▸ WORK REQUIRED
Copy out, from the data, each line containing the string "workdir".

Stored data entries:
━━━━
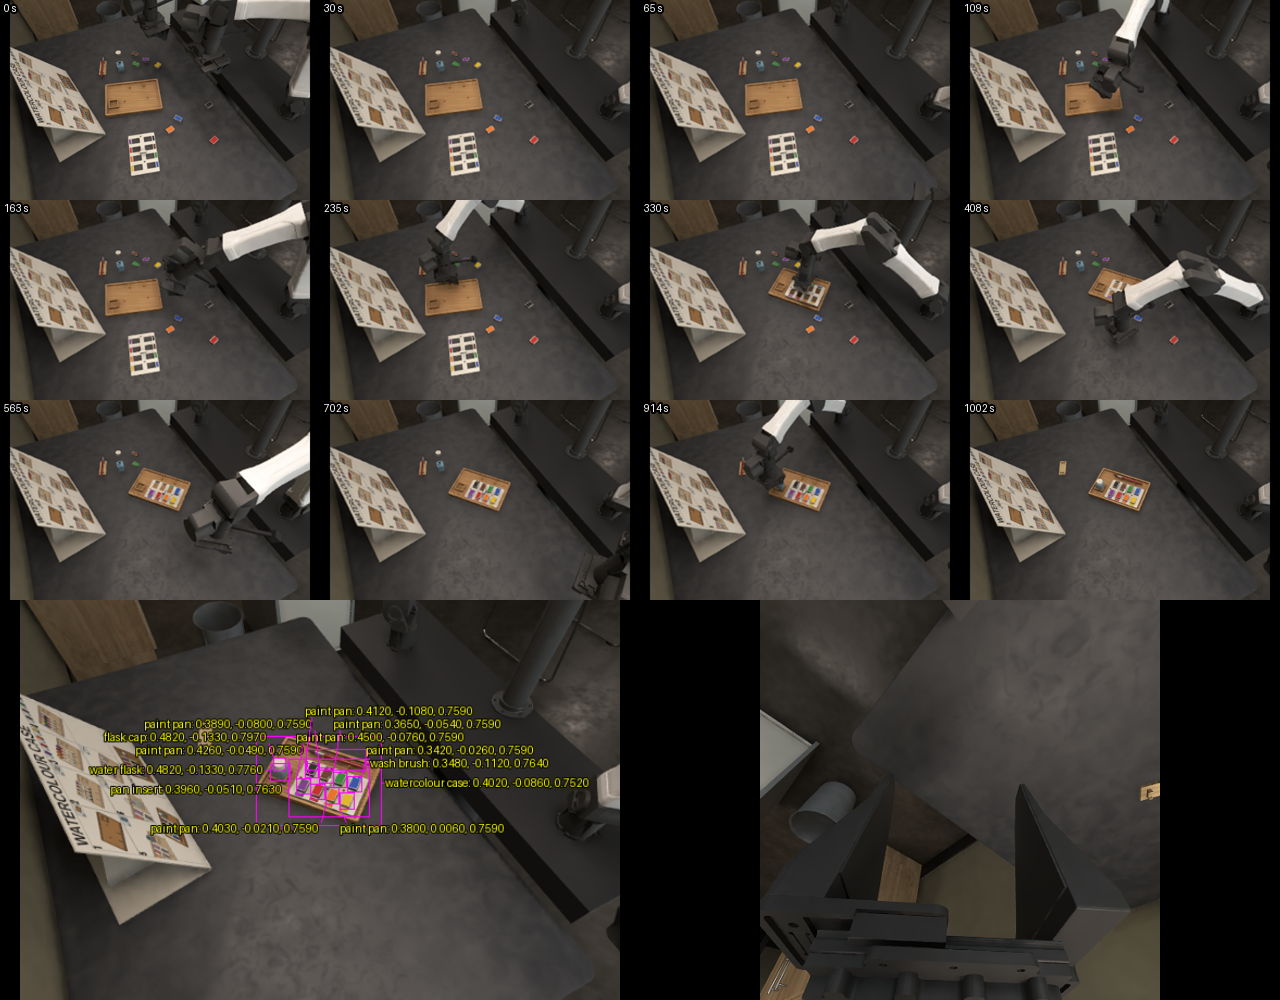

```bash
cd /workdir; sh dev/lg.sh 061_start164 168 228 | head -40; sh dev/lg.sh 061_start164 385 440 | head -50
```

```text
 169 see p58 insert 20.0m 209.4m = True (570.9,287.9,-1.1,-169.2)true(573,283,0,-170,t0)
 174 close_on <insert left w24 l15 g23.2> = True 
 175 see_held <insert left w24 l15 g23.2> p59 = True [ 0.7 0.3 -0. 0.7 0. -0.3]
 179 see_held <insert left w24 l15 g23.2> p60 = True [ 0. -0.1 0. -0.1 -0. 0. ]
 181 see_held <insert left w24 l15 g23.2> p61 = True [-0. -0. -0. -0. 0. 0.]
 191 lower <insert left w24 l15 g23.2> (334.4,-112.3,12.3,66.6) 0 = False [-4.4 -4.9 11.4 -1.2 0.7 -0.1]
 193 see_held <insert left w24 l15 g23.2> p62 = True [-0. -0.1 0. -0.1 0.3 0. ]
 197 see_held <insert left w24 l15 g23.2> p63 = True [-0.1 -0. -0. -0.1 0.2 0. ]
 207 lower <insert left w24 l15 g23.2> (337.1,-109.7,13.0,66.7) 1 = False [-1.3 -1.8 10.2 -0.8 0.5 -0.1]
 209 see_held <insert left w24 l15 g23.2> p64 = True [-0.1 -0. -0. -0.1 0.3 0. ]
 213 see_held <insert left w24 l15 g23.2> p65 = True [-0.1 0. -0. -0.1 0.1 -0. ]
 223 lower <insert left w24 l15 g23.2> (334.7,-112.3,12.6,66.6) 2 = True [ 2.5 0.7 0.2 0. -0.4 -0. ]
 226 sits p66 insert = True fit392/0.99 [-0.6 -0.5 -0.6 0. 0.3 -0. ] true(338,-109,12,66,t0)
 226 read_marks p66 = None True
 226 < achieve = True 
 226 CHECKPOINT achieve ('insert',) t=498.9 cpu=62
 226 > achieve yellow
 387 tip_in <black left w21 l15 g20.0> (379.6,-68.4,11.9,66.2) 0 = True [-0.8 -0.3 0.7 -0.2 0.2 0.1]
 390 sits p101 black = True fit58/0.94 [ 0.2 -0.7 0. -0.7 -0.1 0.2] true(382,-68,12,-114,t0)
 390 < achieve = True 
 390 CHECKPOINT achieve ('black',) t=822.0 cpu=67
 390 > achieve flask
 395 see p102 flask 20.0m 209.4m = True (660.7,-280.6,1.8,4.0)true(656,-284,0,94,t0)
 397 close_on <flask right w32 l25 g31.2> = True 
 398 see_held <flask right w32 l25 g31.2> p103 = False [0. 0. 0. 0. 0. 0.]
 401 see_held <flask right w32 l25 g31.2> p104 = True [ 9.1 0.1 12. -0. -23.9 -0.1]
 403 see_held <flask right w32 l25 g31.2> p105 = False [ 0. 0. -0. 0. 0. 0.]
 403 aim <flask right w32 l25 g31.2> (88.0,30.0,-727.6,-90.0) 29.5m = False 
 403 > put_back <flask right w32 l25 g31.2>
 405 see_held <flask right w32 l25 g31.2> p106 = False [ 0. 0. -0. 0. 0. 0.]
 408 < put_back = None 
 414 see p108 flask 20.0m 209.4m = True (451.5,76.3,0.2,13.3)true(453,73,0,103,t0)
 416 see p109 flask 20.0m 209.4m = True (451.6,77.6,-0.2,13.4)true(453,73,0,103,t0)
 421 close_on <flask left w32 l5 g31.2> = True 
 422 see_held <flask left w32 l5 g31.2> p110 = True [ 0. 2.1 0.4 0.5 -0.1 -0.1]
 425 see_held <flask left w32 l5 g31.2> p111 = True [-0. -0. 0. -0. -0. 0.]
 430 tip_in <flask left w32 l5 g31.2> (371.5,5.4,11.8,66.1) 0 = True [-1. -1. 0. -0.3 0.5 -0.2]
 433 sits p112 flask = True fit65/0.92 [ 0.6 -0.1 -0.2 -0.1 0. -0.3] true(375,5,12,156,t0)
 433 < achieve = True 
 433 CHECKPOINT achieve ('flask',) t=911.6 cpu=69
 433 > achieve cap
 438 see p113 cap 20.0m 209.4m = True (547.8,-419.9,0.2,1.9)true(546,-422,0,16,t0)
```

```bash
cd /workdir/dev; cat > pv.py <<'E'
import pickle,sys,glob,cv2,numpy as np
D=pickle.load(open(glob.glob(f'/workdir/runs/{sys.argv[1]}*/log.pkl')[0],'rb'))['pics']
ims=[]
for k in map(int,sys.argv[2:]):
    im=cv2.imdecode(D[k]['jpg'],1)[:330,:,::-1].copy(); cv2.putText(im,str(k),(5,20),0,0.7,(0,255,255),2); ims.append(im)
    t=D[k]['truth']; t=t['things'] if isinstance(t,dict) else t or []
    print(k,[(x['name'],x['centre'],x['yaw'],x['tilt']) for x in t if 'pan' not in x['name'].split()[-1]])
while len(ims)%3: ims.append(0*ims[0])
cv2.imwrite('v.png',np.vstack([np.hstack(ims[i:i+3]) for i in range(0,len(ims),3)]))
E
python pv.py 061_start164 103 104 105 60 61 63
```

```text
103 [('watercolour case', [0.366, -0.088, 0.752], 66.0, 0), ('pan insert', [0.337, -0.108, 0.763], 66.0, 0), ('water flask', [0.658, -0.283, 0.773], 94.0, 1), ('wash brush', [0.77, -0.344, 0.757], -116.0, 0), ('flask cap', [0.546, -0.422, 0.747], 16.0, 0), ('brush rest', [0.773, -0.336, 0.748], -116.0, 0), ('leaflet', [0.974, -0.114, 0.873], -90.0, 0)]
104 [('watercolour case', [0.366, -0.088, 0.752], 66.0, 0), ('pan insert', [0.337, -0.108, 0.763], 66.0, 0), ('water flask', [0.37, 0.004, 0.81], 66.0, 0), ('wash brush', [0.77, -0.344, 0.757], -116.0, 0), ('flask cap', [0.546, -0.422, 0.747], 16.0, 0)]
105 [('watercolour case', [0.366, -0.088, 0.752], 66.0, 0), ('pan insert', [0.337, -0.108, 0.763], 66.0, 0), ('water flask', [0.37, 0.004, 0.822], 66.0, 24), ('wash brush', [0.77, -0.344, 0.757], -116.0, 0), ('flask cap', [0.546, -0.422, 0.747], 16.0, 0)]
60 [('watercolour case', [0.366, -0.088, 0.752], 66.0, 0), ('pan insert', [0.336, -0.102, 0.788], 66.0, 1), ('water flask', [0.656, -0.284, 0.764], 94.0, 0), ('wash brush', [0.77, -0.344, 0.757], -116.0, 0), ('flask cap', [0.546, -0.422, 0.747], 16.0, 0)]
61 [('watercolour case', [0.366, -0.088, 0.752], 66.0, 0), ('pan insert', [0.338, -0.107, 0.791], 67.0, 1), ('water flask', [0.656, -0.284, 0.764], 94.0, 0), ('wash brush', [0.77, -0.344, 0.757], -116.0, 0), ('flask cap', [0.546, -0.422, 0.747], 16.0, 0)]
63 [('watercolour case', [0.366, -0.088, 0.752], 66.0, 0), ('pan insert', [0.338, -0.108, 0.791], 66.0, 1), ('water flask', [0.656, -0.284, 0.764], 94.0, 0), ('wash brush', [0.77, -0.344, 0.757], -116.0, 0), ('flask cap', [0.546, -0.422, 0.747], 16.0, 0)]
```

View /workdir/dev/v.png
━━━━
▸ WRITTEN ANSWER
cd /workdir; sh dev/lg.sh 061_start164 168 228 | head -40; sh dev/lg.sh 061_start164 385 440 | head -50
cd /workdir/dev; cat > pv.py <<'E'
D=pickle.load(open(glob.glob(f'/workdir/runs/{sys.argv[1]}*/log.pkl')[0],'rb'))['pics']
View /workdir/dev/v.png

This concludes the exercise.